Ein weiteres berühmtes Gemälde das dem Spiegel eine besondere Bedeutung verleiht, sind die Las Meninas von Diego Velazquez aus dem Jahre 1656. An der hinteren Wand des Raumes, hinter der Infantin und an zentraler Stelle in der Gesamtkomposition, ist ebenfalls ein Spiegel zu sehen. Auch dieser führt wieder zwei Personen vor Augen: diesmal handelt es sich um die wichtigsten Figuren im Bild, König Philip IV. und seine Frau. Der Spiegel öffnet das Sichtbare und schaltet dem Realen eine virtuelle Dimension hinzu. Ein kokettierender Dialog mit der Umgebung und dem Selbst, den Velazquez auch bei seiner “Venus vor dem Spiegel” visualisierte.

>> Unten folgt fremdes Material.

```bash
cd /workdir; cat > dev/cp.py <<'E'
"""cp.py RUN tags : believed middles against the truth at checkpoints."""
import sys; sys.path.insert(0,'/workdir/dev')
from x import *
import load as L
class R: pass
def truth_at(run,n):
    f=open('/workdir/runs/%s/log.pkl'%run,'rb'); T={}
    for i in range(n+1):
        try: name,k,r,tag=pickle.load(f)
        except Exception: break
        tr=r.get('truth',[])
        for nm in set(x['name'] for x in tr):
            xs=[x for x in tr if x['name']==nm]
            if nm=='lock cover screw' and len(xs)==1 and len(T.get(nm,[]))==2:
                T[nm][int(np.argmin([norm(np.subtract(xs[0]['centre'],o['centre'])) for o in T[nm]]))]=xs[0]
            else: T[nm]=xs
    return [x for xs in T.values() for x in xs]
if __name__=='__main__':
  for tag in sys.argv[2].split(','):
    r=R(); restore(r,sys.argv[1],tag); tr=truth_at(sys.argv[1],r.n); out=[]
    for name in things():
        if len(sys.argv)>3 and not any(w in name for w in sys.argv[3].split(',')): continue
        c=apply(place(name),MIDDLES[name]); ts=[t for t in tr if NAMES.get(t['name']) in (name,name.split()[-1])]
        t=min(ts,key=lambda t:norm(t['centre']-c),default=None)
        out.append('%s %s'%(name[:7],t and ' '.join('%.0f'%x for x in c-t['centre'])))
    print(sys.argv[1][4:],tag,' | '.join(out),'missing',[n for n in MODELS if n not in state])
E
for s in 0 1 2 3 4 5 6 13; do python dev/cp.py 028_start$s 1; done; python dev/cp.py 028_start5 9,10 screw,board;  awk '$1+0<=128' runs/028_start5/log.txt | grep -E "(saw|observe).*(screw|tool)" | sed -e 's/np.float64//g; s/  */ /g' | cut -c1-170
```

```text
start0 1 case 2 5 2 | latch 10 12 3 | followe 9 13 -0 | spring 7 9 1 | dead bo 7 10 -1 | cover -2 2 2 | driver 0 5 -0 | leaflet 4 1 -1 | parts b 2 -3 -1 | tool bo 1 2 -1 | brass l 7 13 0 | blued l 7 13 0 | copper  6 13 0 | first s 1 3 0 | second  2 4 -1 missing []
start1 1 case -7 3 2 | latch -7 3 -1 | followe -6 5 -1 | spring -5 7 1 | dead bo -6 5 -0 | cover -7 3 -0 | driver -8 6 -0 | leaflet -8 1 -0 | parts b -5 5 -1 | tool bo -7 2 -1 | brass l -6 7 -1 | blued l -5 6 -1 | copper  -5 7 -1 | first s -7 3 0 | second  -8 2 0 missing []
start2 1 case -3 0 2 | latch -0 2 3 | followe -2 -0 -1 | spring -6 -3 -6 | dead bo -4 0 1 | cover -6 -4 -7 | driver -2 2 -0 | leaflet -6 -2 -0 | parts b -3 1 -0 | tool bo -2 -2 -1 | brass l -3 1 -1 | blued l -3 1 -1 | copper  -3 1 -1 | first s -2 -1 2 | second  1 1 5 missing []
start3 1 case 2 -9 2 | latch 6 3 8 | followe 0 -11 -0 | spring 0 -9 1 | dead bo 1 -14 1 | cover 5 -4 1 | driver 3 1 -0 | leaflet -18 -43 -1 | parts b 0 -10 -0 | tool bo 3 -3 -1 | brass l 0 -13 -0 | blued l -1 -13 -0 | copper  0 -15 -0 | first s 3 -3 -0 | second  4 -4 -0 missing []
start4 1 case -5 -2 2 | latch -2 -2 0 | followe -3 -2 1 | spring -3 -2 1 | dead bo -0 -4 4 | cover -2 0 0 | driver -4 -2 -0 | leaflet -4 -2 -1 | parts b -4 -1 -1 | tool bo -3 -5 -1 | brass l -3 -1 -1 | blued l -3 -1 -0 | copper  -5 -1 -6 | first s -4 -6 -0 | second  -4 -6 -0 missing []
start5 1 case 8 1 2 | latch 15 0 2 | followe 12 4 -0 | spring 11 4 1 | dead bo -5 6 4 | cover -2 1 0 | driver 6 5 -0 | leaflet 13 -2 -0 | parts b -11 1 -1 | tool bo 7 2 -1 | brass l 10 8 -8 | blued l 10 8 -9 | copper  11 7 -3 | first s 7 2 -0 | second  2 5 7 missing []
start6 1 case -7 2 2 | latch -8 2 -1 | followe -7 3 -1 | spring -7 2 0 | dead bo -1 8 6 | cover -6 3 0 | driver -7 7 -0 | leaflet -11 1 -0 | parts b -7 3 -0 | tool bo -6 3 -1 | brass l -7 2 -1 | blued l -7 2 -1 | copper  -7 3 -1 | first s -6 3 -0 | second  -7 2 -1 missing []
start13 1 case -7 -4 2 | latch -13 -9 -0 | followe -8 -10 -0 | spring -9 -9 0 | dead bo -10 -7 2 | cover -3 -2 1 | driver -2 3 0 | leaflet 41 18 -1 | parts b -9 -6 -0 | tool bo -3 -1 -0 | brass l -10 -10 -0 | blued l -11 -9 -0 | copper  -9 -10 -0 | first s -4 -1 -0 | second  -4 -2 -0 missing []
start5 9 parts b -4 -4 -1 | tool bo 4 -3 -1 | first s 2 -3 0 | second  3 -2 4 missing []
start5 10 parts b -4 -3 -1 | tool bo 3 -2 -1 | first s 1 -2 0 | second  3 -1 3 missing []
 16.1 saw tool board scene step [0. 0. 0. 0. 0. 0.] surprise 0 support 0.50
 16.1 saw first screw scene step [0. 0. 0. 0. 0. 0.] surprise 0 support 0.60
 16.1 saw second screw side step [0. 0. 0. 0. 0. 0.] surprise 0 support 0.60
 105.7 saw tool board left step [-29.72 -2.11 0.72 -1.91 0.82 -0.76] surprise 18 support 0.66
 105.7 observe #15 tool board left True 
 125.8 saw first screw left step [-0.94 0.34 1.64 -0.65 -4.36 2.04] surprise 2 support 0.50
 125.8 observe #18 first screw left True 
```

Die ideale Umgebung eines MuseumSelfie: der Spiegel
Es gibt sicher mindestens zwei Antworten auf die immer stärker ins Museum drängende und durchaus problematische digitale Geste unserer Gesellschaft, mit dem Foto das eigene Ich auch im musealen Umfeld zu dokumentieren: man kann es verbieten oder gestalten. Wir werden den Einsatz der Technik aber niemals aufhalten. Was nicht legal passiert, geschieht dann eben im Freiflug. Michelle vanderVeen hat die Problematik hinter dieser Frage und mögliche Antworten  jüngst skizziert. Ich persönlich halte es für dringend geboten nur das “Gestalten” zu akzeptieren und den Boden nicht ausschließlich den Juristen, Copyrightverletzern bzw. deren Jägern zu überlassen. Daher fordere ich die Museen auf eigene Ideen in das Thema einzubringen. Der dezidierte “Selfieplatz” (die “SelfieStation”) und das Instrument des Spiegels sind sicher nur eine Variante, – aber womöglich eine gute. Gebt den Besuchern Platz für Ihre, auch digitale, Kreativität!

 

 

Wer möchte findet hier eine umfangreiche Literaturliste zum Thema des Spiegels in der Kunst.



5 comments

  1. Lieber Christian,

    wunderbarer Beitrag! Und danke für die ausführliche Runde durch die Kunstgeschichte! Dann schicke ich zukünftig immer den Link hierzu mit, wenn ich mich mal wieder mit Kollegen streiten muss, weil sie Museumselfies dämlich finden :-)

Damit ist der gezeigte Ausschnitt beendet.